Impact of ascending aortic prosthetic grafts on early postoperative descending aortic biomechanics on cardiac magnetic resonance imaging

Abstract

Objectives: Among patients with ascending thoracic aortic aneurysms, prosthetic graft replacement yields major benefits but risk for recurrent aortic events persists for which mechanism is poorly understood. This pilot study employed cardiac magnetic resonance to test the impact of proximal prosthetic grafts on downstream aortic flow and vascular biomechanics.

Methods: Cardiac magnetic resonance imaging was prospectively performed in patients with thoracic aortic aneurysms undergoing surgical (Dacron) prosthetic graft implantation. Imaging included time resolved (4-dimensional) phase velocity encoded cardiac magnetic resonance for flow quantification and cine-cardiac magnetic resonance for aortic wall distensibility/strain.

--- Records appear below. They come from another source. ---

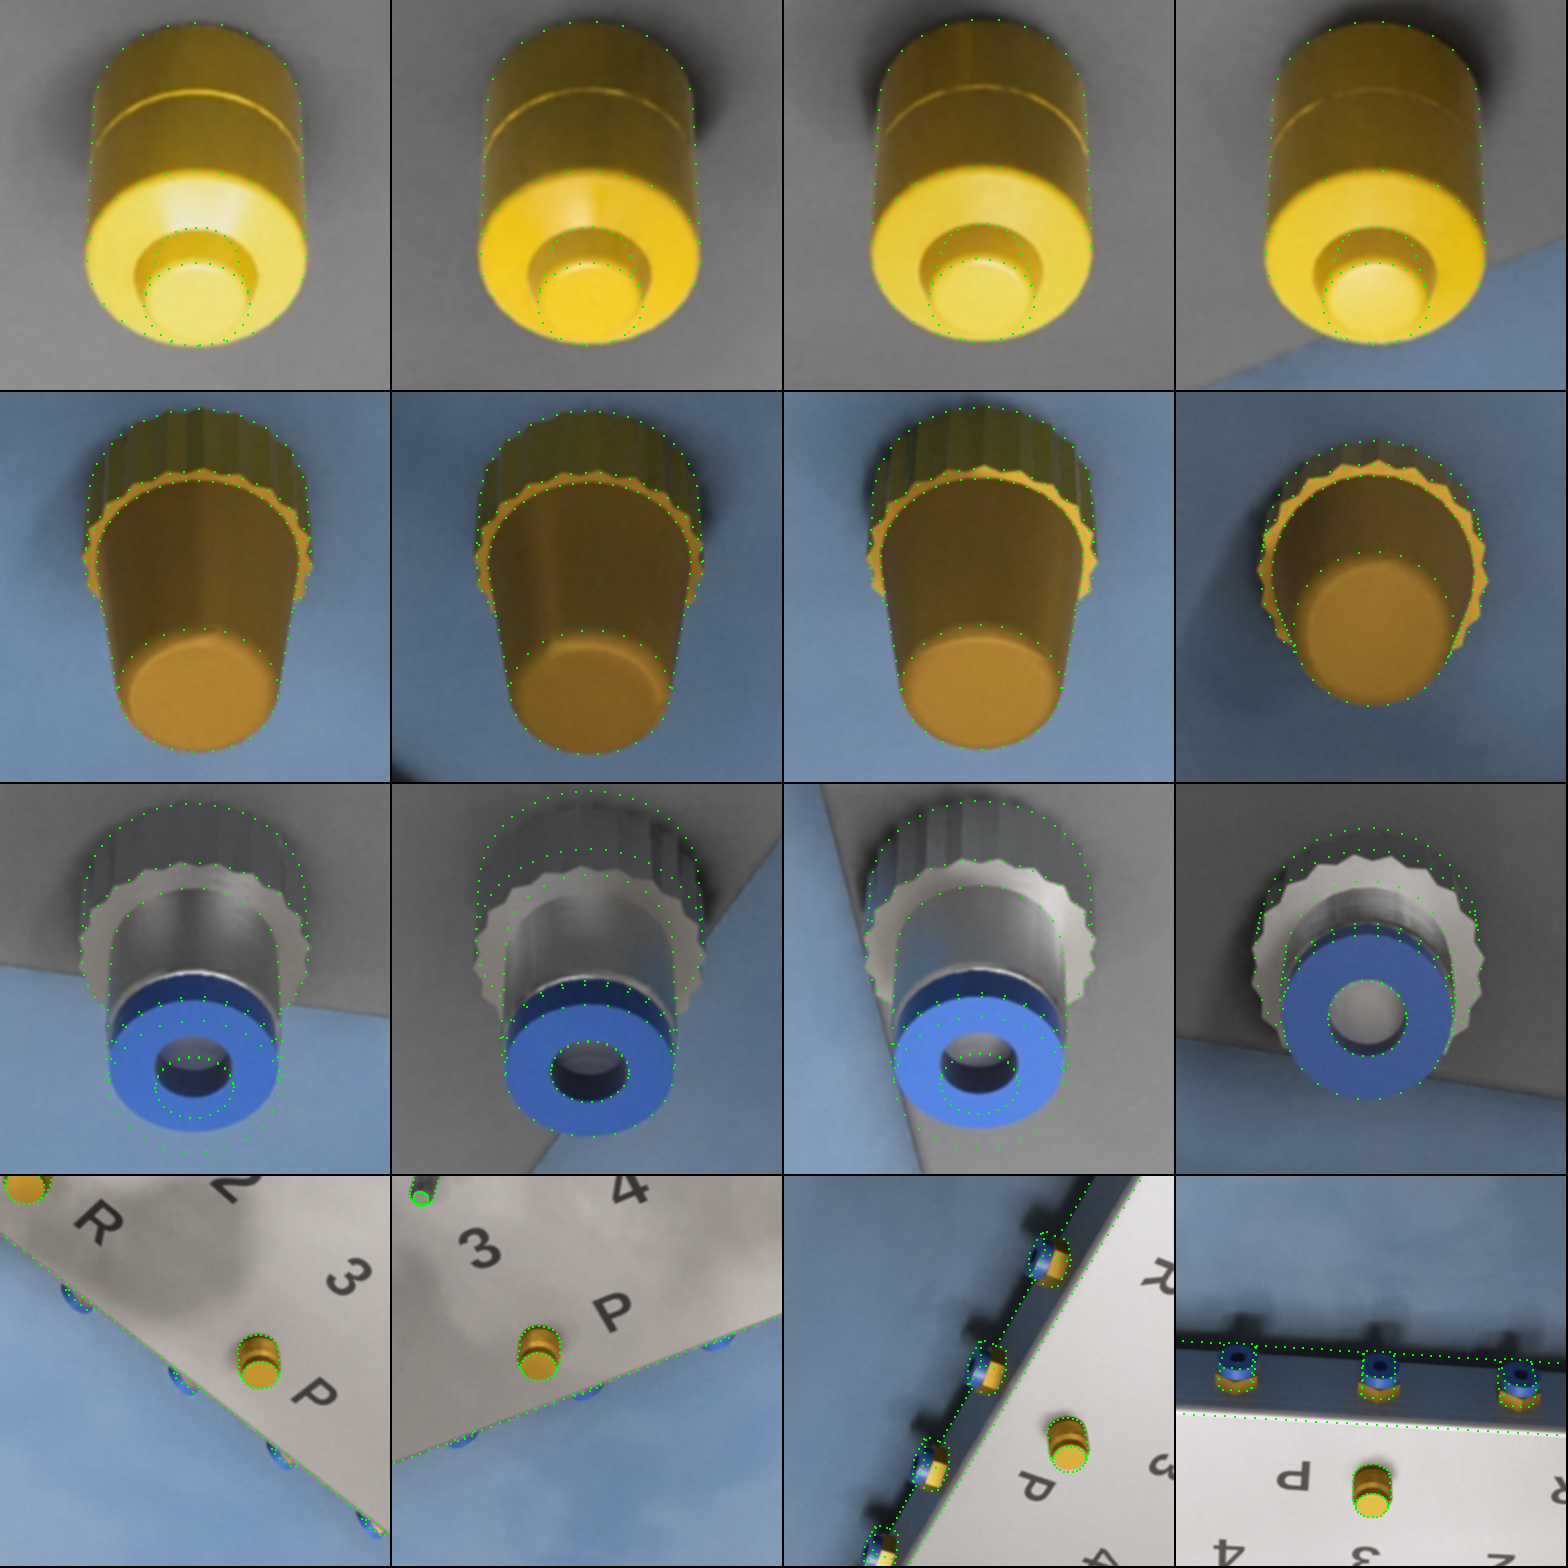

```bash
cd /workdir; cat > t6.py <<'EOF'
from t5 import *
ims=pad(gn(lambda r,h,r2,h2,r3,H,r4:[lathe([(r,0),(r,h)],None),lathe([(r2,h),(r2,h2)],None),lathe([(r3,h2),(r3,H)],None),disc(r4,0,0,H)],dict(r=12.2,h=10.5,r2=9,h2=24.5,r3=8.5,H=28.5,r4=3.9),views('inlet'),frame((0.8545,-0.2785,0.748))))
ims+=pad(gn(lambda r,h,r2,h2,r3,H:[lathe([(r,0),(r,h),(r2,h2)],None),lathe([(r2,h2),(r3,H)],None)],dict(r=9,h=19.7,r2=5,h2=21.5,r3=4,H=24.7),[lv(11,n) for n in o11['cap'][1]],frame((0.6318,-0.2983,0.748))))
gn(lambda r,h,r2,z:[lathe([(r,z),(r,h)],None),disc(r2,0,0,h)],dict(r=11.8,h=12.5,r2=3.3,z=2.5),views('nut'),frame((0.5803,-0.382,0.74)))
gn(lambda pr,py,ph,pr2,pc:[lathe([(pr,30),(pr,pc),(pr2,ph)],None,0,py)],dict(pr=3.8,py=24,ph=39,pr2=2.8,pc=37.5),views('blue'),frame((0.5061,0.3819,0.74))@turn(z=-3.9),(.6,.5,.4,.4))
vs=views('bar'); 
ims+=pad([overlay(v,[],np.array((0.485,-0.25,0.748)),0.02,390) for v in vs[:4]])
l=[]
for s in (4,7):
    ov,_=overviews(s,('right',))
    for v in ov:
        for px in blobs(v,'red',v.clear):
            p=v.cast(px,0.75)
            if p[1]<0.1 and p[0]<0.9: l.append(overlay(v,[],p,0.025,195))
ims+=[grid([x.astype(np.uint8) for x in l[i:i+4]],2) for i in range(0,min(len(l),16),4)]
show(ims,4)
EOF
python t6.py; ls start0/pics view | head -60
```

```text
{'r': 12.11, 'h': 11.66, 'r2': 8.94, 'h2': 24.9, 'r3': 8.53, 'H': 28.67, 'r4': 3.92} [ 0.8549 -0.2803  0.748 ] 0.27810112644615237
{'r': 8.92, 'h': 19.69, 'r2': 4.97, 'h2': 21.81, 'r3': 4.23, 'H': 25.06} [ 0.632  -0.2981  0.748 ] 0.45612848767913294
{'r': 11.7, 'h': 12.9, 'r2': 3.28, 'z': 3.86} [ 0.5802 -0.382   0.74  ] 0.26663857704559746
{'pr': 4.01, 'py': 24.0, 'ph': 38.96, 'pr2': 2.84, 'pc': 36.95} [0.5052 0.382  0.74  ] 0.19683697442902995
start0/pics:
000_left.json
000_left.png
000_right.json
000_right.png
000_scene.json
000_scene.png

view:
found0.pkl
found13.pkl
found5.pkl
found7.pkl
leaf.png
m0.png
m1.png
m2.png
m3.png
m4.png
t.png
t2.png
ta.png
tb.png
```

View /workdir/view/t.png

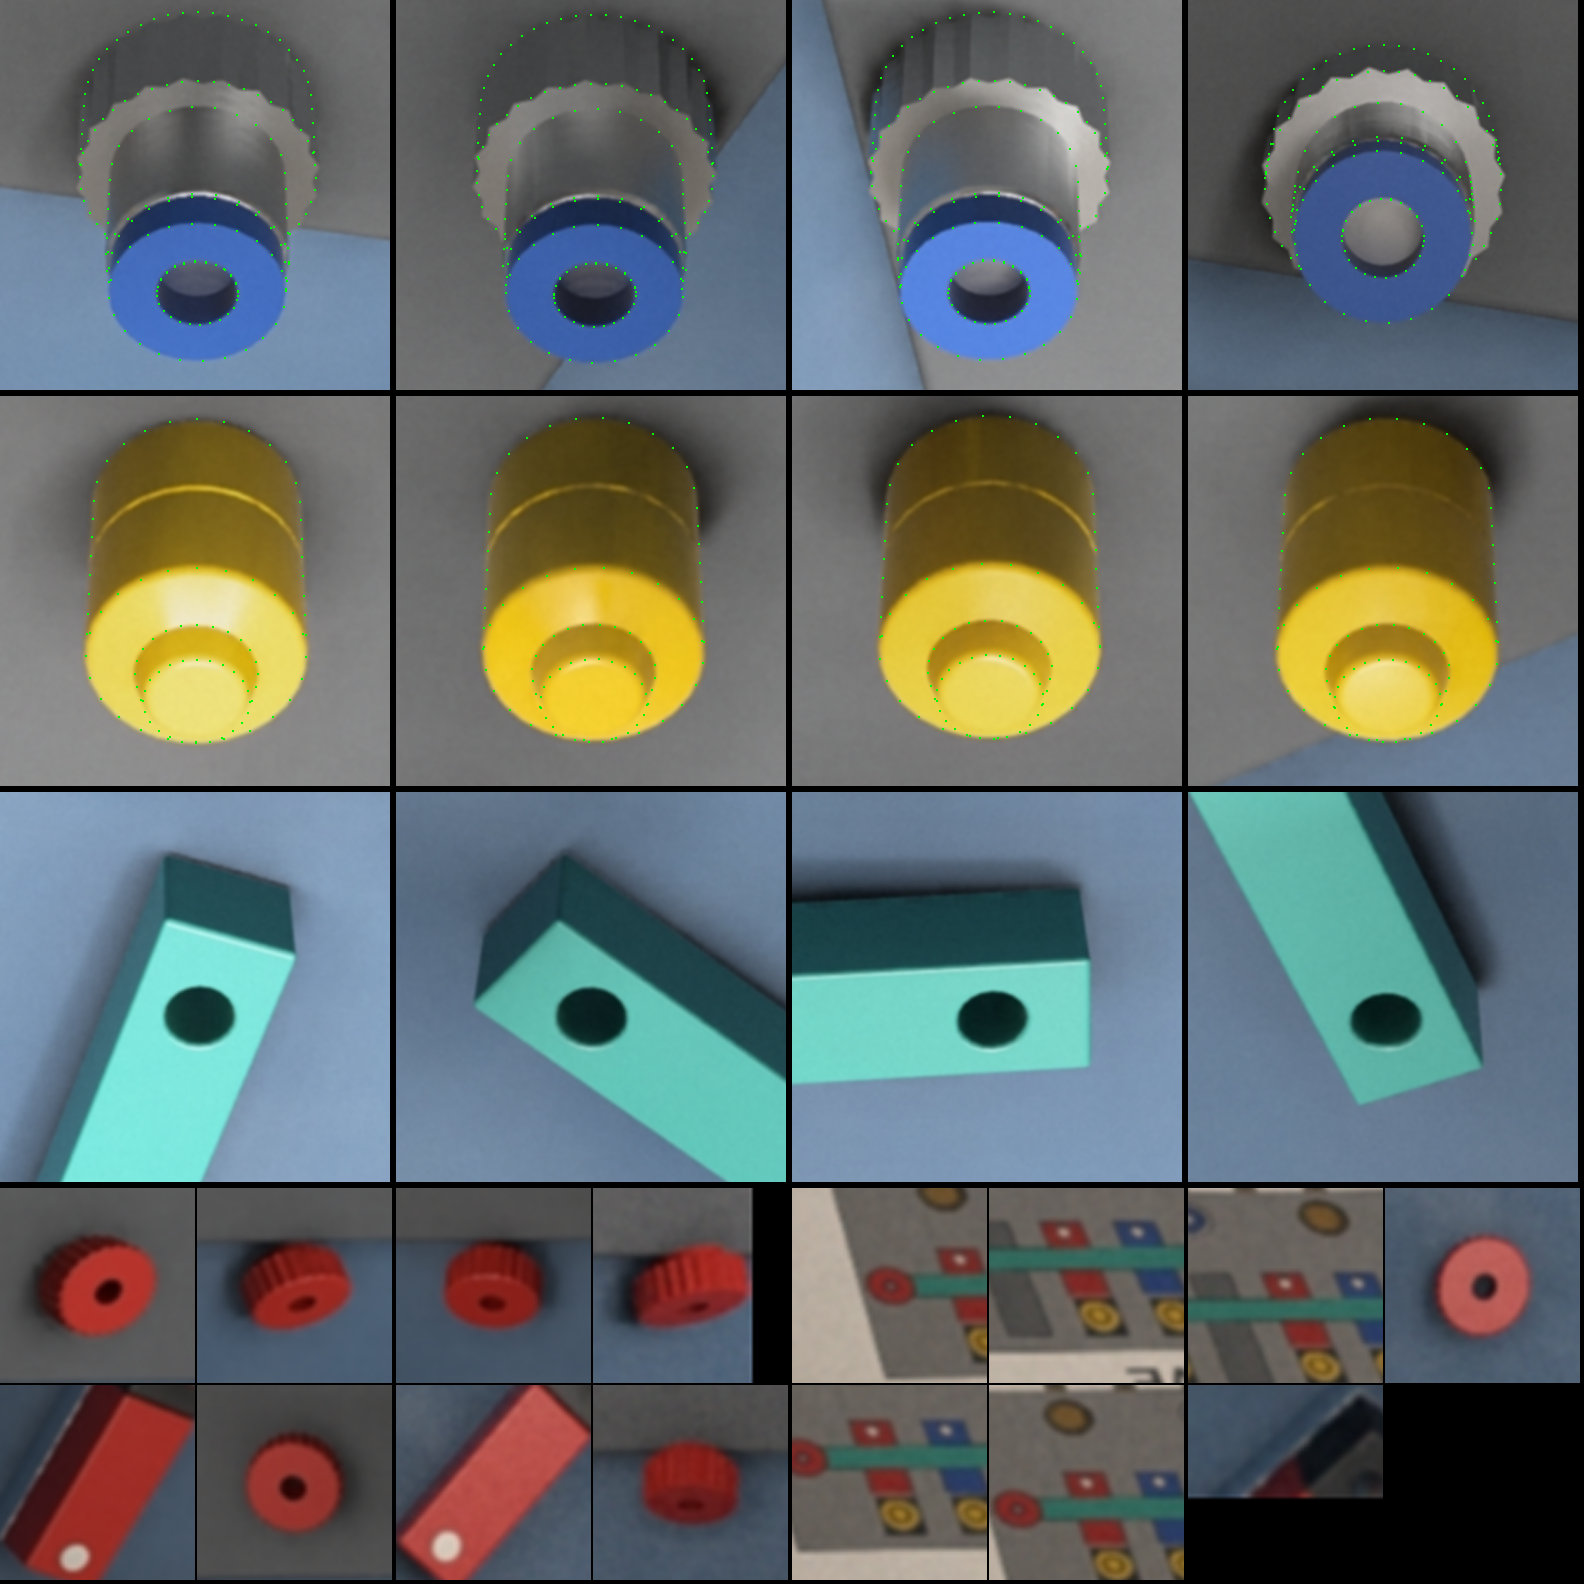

Results: Twenty-nine patients with thoracic aortic aneurysms undergoing proximal aortic graft replacement were studied; cardiac magnetic resonance was performed pre- [12 (4, 21) days] and postoperatively [6.4 (6.2, 7.2) months]. Postoperatively, flow velocity and wall shear stress increased in the arch and descending aorta (P < 0.05); increases were greatest in hereditary aneurysm patients. Global circumferential strain correlated with wall shear stress (r = 0.60-0.72, P < 0.001); strain increased postoperatively in the native descending and thoraco-abdominal aorta (P < 0.001). Graft-induced changes in biomechanical properties of the distal native ascending aorta were associated with post-surgical changes in descending aortic wall shear stress, as evidenced by correlations (r = -0.39-0.52; P ≤ 0.05) between graft-induced reduction of ascending aortic distensibility and increased distal native aortic wall shear stress following grafting.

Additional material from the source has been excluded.